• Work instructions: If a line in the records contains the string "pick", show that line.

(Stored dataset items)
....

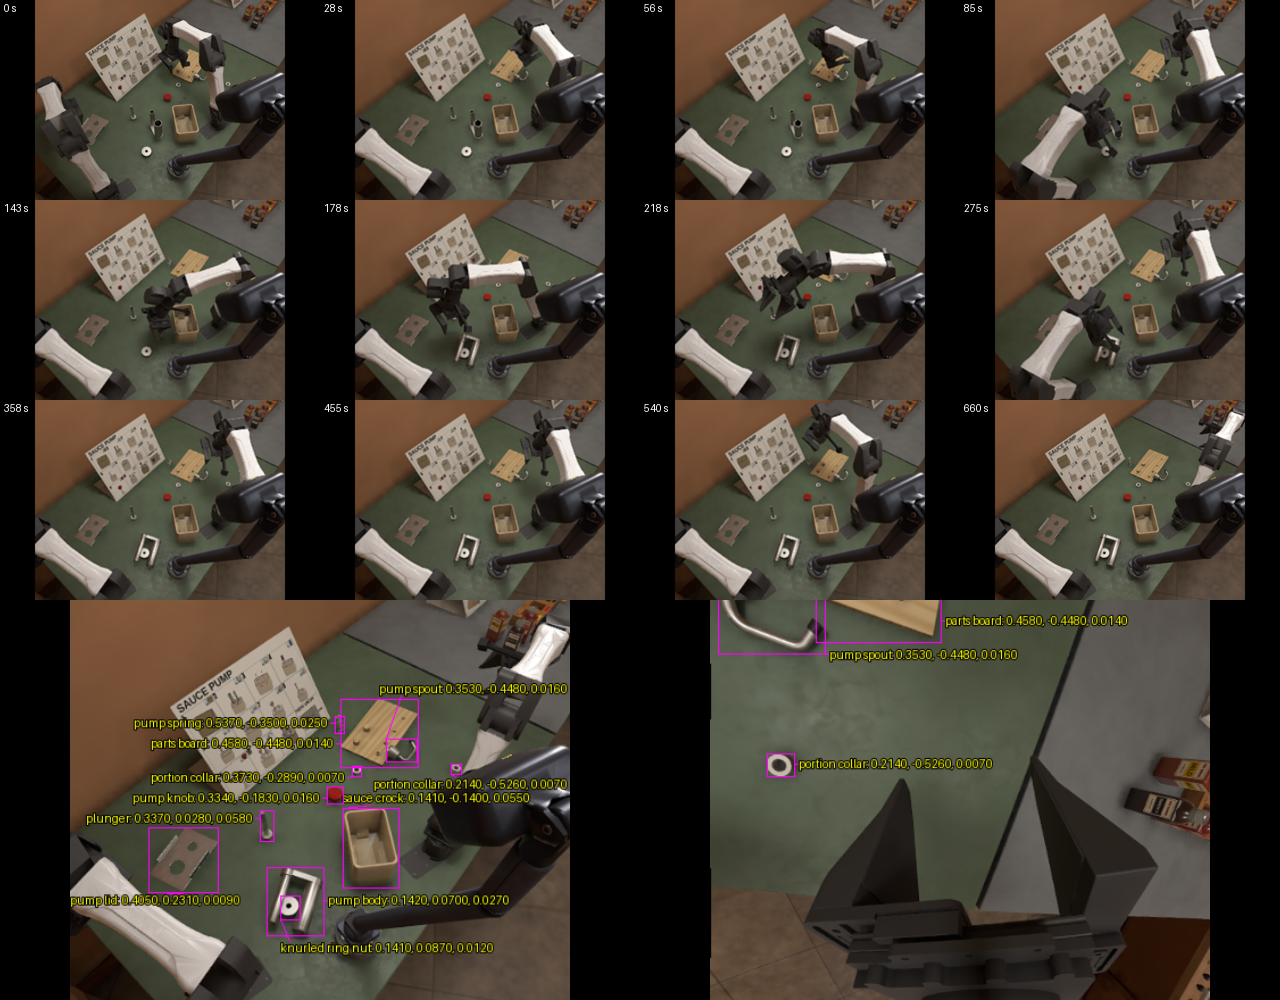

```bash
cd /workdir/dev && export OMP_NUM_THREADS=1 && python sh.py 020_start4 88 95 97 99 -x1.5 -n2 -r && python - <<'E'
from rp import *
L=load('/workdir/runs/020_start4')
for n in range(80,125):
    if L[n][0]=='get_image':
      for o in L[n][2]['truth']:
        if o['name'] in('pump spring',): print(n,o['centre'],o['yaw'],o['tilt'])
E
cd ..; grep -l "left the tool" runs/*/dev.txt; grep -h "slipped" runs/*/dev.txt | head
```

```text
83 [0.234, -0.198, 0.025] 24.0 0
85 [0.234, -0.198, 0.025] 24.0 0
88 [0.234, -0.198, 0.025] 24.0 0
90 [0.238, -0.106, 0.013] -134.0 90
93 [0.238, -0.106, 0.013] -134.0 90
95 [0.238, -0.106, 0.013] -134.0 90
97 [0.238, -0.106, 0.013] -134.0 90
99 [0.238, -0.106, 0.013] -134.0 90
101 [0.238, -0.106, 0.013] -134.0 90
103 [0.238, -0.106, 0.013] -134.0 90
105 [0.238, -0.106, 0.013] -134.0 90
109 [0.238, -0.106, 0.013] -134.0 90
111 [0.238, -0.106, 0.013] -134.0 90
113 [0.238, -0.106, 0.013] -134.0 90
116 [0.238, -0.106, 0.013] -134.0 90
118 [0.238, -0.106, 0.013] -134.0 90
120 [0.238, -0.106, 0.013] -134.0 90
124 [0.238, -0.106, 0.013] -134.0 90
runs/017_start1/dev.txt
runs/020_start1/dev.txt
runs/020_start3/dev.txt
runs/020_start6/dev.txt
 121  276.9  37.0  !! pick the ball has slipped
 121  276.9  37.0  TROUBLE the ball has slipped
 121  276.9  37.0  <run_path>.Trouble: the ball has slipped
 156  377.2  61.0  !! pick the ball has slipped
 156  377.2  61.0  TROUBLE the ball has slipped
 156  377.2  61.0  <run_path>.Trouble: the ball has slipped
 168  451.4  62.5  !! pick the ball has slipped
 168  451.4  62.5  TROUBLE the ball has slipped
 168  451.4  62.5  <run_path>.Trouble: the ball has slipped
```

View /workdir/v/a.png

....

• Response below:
 121  276.9  37.0  !! pick the ball has slipped
 156  377.2  61.0  !! pick the ball has slipped
 168  451.4  62.5  !! pick the ball has slipped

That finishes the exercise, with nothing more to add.